« Oh allez Tim, tu peux bien rester juste une nuit nan ? »J’fais comme si j’avais pas entendu et continue à me rhabiller dos à elle. J’ai déjà la clope collée entre les lèvres prête à être allumée. Caleçon, jean, T-shirt, j’suis prêt en deux temps trois mouvements. Nonna me lâche pas et continue à m’travailler au corps.
« S’te plaît… » Bordel, qu’est-ce que j’peux détester quand elle prend cette voix geignarde.
« J’te ferais le p’tit déj’ ! »J’ai les mâchoires qui se crispent, les dents serrées à les fissurer. Inspiration, expiration.
On va quand même pas mettre une mandale à la nana qu’on vient d’baiser juste parce qu’elle est un peu casse-couilles hein ? J’me retourne avec mesure, sans geste brusque. J’prends un ton patient en détachant bien les syllabes pour que ça lui rentre dans l’crâne une bonne fois pour toute.
« Non j’peux pas. Tu sais que j’fais pas ça. »J’récupère dans la foulée mon blouson que j’enfile, et me dirige droit vers la sortie.
« On s’téléphone Nonna. »Y a pas d’embrassades, pas de mots doux. Juste un vague signe de la paluche, au loin, comme si j’chassais une mouche.
La porte claque fatalement.
Maintenant que j’ai évacué un d’mes bas instincts il m’reste plus qu’à m’occuper des autres.
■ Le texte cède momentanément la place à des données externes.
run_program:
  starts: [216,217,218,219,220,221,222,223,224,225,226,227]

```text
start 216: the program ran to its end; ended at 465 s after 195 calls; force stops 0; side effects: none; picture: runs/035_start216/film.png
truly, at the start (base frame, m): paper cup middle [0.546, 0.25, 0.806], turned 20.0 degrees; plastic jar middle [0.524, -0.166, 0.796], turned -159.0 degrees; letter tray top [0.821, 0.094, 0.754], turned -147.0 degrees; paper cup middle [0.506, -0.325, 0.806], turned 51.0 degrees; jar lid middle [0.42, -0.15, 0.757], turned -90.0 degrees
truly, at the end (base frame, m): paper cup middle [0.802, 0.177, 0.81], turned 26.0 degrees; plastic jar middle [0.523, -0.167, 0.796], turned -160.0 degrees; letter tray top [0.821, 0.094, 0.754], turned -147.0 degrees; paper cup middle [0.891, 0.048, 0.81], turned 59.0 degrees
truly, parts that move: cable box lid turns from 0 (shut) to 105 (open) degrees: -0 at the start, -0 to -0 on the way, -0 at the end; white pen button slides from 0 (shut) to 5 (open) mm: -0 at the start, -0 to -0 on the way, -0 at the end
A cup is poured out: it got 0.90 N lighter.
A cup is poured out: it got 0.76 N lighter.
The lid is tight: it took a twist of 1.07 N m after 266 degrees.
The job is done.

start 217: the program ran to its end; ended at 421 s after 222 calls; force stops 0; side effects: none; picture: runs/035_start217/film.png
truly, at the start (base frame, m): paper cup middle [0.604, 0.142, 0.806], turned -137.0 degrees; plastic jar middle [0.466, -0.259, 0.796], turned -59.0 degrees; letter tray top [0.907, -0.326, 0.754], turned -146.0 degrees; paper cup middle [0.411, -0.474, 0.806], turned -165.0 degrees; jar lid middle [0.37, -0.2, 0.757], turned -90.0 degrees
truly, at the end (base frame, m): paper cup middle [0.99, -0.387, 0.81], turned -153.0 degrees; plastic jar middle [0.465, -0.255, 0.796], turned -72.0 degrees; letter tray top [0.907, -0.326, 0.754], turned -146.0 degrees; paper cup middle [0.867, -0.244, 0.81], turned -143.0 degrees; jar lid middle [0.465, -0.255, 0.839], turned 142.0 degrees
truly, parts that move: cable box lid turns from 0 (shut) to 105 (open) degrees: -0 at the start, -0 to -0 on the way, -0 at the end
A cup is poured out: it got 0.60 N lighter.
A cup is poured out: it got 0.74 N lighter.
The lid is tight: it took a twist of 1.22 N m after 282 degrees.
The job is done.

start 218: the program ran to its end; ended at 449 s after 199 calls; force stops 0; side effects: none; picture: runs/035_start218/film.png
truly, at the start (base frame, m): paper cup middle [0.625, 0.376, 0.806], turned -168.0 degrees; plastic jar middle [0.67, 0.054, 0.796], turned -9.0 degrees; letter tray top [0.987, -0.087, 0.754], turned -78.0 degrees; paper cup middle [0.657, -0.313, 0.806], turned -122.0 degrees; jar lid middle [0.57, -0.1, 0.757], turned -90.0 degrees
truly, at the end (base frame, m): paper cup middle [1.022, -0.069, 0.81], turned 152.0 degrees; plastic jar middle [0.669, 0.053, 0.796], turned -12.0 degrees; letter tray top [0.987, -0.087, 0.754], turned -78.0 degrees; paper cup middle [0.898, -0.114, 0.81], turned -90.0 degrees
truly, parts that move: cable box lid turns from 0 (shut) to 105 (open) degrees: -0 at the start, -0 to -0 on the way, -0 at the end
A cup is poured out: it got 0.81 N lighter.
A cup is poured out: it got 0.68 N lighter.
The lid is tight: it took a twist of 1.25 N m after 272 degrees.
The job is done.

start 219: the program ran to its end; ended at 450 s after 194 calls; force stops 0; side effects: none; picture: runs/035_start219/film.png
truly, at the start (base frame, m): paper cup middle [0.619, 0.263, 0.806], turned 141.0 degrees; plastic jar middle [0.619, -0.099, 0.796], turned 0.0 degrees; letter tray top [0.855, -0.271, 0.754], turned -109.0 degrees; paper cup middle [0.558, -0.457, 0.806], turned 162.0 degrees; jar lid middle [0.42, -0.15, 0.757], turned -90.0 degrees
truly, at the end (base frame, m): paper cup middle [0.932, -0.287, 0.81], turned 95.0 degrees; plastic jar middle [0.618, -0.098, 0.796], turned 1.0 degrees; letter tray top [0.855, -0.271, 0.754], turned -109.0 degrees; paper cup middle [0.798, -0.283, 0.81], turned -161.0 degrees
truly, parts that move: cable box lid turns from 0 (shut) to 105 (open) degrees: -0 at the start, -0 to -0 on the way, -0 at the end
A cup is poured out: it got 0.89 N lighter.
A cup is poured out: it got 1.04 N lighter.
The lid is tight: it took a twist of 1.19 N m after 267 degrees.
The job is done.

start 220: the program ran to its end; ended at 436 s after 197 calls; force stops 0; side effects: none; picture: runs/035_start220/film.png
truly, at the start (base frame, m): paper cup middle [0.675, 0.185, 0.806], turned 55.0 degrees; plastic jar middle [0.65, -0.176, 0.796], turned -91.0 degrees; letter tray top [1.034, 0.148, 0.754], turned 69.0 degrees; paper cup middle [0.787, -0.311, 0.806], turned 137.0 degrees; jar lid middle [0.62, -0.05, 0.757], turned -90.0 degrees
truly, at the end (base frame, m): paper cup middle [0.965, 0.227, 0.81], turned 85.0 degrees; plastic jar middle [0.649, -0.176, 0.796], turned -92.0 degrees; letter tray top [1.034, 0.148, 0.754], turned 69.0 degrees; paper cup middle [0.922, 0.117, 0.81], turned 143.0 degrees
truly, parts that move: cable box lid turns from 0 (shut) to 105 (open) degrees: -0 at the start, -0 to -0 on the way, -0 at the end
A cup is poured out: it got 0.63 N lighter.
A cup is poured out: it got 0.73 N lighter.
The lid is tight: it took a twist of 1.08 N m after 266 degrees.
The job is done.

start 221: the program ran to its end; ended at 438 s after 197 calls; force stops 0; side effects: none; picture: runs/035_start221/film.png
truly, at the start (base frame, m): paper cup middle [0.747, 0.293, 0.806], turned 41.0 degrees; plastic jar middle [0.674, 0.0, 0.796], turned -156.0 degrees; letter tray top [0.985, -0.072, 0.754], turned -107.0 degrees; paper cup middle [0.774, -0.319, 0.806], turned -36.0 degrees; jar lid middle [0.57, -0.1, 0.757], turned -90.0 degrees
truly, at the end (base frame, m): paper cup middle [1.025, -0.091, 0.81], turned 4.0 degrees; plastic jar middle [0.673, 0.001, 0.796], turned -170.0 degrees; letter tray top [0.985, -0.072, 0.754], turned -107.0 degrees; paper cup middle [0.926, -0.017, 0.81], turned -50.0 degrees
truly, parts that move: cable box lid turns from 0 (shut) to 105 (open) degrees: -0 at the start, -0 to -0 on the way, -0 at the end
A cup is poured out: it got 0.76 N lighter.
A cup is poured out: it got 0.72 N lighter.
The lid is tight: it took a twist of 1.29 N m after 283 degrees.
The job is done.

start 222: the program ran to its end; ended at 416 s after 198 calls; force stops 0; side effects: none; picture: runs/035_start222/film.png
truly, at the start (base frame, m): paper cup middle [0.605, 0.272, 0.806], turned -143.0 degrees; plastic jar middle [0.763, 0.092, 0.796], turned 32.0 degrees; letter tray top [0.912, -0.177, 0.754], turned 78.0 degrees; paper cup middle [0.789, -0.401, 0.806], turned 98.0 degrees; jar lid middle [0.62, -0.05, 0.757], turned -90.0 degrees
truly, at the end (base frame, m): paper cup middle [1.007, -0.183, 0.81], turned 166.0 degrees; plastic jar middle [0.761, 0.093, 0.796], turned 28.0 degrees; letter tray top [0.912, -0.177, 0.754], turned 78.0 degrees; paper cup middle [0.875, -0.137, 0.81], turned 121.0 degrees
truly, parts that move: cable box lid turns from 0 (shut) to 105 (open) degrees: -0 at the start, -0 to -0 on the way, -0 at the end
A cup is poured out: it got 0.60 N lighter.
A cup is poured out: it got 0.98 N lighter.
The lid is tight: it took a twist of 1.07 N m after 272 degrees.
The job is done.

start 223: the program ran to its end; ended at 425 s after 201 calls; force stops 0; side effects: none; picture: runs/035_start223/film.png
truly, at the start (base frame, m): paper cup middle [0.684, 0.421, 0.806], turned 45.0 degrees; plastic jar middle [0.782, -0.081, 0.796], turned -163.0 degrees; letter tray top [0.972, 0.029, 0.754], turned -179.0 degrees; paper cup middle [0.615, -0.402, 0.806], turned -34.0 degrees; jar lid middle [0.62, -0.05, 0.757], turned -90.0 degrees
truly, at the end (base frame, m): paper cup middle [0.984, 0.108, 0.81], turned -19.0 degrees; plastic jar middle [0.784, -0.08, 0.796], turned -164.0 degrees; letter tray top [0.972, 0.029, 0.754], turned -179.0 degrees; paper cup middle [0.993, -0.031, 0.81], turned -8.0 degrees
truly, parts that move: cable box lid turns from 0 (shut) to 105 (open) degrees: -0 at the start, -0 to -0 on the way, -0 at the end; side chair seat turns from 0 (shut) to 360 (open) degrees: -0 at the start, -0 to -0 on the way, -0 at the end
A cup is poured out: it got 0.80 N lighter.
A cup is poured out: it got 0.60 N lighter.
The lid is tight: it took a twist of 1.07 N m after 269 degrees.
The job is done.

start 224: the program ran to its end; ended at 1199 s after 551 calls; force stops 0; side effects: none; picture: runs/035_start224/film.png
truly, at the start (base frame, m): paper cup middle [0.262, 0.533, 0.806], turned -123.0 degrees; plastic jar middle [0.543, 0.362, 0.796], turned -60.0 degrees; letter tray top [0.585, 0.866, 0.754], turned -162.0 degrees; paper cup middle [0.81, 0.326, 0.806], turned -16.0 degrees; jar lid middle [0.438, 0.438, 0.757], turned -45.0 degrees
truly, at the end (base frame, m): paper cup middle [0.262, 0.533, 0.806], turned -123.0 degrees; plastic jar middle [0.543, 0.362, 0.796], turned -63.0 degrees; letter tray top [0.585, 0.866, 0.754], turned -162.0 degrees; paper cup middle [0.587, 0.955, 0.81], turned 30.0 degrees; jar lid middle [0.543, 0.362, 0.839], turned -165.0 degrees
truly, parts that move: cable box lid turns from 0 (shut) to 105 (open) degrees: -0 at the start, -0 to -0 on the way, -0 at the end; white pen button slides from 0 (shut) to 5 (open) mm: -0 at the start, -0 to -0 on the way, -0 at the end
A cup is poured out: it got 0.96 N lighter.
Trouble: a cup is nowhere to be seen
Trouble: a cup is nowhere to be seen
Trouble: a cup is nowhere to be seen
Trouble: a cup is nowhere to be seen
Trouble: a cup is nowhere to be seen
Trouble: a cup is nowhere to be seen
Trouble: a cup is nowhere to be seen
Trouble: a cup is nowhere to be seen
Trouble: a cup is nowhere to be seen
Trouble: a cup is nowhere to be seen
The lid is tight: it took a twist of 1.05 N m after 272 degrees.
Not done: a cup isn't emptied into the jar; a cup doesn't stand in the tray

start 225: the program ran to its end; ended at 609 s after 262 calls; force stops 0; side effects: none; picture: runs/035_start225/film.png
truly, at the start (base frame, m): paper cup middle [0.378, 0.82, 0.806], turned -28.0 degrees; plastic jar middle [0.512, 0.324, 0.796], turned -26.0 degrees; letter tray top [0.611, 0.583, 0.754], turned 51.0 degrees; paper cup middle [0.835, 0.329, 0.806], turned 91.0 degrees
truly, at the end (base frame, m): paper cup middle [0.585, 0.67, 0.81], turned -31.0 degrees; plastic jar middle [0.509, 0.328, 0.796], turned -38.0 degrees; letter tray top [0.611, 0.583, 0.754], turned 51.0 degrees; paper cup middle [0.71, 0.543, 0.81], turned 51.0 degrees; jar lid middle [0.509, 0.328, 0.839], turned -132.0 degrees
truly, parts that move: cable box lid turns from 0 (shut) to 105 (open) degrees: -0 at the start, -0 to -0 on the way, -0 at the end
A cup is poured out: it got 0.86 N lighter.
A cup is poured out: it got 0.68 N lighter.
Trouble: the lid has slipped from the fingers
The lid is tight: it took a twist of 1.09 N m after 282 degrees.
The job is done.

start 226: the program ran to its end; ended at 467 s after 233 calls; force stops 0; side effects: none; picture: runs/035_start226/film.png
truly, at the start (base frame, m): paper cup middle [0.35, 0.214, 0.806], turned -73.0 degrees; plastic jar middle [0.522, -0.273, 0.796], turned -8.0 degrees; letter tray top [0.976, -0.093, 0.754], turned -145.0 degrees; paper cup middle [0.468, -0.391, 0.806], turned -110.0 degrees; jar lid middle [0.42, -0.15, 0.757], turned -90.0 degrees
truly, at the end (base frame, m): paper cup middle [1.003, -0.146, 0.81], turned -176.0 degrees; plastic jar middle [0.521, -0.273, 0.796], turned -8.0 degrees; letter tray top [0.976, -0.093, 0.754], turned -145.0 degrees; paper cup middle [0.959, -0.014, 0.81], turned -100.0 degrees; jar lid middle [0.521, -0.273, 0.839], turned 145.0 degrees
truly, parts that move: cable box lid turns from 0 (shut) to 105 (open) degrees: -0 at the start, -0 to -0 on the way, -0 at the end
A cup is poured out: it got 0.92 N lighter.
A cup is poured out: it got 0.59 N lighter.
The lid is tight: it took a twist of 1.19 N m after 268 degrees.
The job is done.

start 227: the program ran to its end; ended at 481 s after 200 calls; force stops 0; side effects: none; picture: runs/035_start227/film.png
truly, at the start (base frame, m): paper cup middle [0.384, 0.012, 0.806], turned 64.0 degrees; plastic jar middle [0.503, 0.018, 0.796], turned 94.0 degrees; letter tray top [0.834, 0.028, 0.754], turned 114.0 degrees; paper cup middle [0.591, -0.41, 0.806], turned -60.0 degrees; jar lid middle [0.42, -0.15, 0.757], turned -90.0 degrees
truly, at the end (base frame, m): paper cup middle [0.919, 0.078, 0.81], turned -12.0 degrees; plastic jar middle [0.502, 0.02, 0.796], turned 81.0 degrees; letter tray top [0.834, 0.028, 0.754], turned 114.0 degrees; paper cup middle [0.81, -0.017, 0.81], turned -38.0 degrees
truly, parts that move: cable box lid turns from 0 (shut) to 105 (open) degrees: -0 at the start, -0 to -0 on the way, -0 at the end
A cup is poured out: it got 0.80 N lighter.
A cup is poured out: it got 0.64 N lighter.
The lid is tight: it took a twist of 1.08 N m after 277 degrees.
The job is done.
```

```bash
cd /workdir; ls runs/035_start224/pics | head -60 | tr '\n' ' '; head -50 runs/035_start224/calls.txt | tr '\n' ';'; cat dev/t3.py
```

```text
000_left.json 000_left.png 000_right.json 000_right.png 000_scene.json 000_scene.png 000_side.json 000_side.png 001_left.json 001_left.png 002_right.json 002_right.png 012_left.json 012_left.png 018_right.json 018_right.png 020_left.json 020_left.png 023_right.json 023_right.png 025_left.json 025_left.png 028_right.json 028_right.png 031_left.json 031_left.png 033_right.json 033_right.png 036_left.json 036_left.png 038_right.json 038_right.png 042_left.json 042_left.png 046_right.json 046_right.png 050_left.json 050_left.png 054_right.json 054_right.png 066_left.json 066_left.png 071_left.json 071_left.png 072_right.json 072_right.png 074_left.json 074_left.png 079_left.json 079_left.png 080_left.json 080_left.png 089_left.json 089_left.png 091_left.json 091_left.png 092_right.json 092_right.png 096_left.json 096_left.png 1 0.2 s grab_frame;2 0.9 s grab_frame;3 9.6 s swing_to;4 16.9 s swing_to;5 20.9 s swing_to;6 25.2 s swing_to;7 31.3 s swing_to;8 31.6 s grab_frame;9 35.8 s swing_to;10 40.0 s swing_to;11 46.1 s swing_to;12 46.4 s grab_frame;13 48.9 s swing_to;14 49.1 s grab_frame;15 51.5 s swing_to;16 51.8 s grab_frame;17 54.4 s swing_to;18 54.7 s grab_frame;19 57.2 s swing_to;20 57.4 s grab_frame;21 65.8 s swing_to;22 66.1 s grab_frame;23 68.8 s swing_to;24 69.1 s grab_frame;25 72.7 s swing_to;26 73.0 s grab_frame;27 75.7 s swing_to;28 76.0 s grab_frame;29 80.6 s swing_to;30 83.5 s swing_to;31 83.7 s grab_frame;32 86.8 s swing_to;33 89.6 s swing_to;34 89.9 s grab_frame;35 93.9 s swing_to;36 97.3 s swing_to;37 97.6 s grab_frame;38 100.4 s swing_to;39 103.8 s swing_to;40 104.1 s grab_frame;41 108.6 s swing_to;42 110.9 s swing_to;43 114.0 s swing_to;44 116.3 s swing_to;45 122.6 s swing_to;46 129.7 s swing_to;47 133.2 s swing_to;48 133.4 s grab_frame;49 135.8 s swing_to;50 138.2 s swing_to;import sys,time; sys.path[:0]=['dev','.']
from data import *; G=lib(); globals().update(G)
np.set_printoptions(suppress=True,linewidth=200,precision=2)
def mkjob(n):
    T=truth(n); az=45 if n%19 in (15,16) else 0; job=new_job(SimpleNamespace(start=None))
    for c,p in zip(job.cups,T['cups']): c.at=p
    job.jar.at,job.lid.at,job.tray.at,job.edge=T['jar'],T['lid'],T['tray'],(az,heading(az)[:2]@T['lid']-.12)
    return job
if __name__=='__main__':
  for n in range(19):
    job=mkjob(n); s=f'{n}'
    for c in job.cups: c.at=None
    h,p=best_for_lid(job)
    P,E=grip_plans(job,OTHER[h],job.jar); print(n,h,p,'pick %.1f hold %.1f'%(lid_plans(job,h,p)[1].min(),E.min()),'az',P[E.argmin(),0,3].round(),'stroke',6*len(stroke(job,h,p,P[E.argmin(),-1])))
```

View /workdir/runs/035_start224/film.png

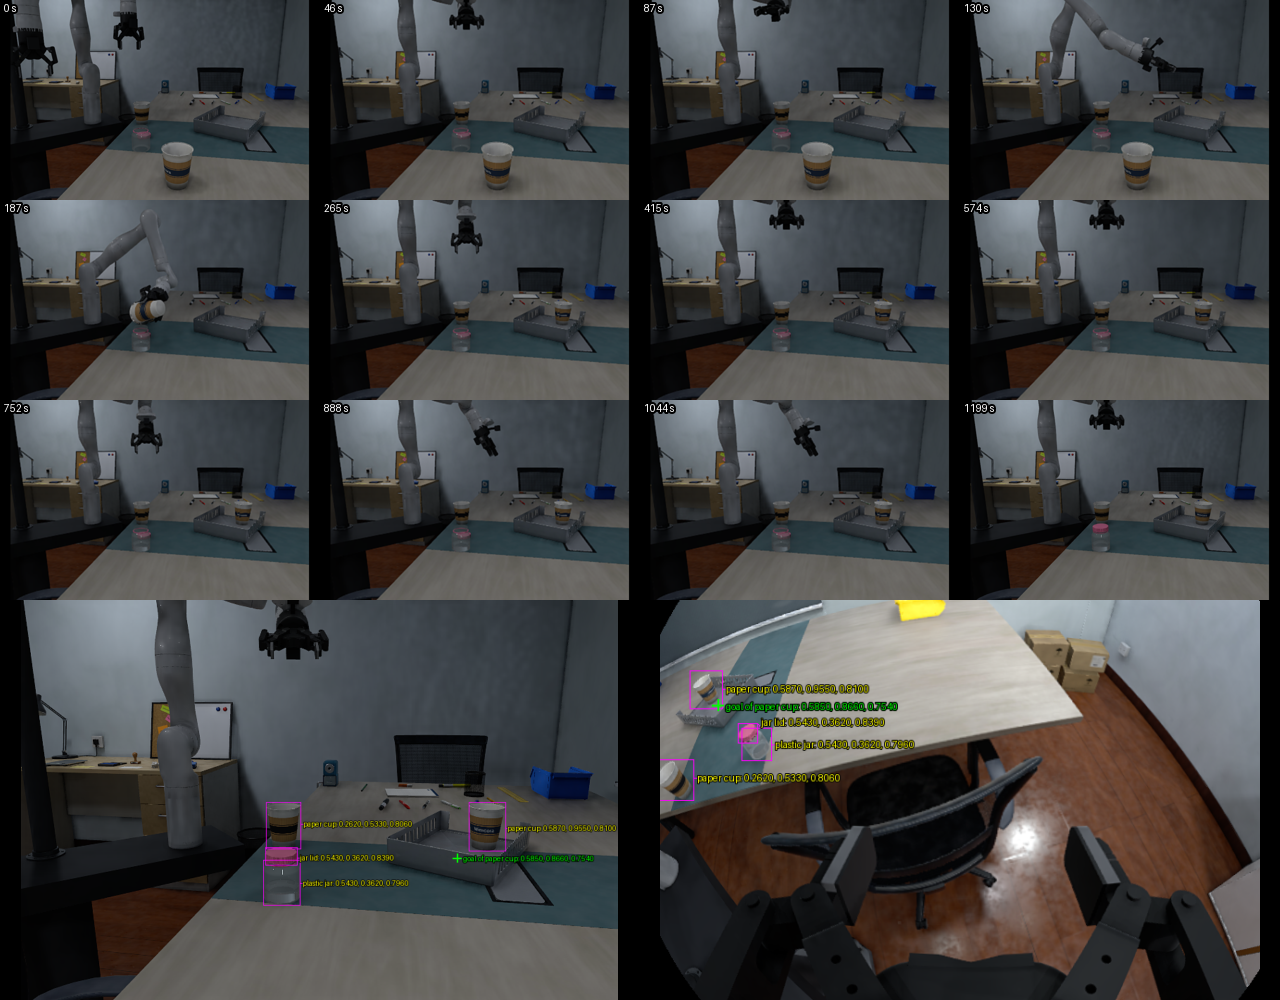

J’fais d’abord cracher les étincelles pour me repeindre les poumons de goudron. J’fouille mon manteau du bout des doigts. Putain.
Putain putain
putain !Impossible de remettre la main sur mon pochon remplit de coke. J’viens juste de l’acheter.
« Mais quelle salope ! »La semelle part craquer contre le mur le plus proche. C’est Nonna qui a fait l’coup, pas besoin de chercher plus loin. Elle a cette drôle de manie de tout l’temps me piquer un truc quand on s’envoie en l’air chez-elle. Une sorte de rituel. Ça peut tout aussi bien être une liasse de p’tites coupures, un paquet de cigarettes, une place de ciné. Ou dix grammes de blanche en l’occurrence.
J’sais aussi qu’elle me laissera pas remonter.
J’m’apprête à taper un scandale sur le porche quand mon téléphone vibre. Elle a d’la chance ; Kamil sait exactement comment m’amadouer.
« Pas dsouci y a un qqch pas loin »J’disparais dans la nuit pour le rejoindre.
La silhouette de Kamil se dessine en ombre chinoise, croisement improbable entre l’homme et le banc sur lequel il est adossé. Les coins de mes lèvres s’envolent. Le basané c’est l’assurance d’une soirée tranquille. Et j’en ai
vraiment besoin d’tranquillité.
« Salut mec. » Les jointures claquent les unes contre les autres dans un salut purement masculin.
« T’peux pas savoir à quel point tu tombes à pic… Et j’ai un spot juste à côté. »L’endroit en question se trouve en haut d’un immeuble. Un peu décrépi certes, et avec des dalles couvertes de mousses : il est plus tout jeune. Mais ses proprios m’ont à la bonne depuis que j’leur ai rendu service avec une bande de p’tits branleurs qui avaient saccagé leur café en rez-de-chaussée. Cette petite sauterie les ayant débarrassés de tout emmerdeur, j’y ai gagné un accès illimité au penthouse.
J’commence à allonger le pas. Y a l’dealeur attitré d’un côté. Mendiant d’bonheur synthétique de l’autre.
C’est à cinq minutes à peine et on tarde pas à s’faufiler par l’escalier de service jusqu’à la porte du toit. C’est pas dur : les clefs restent constamment planquées sous une statuette à l’effigie d’une fée aux couleurs fanées. Un objet totalement ridicule qui trône fièrement sur le rebord d’une fenêtre.
« Après vous monsieur. » Le ton est totalement paradoxal à la dégaine de bandit que trimballe Kamil.
Ça m’fait marrer.
Je l’aime bien, l’narco des bas-fonds.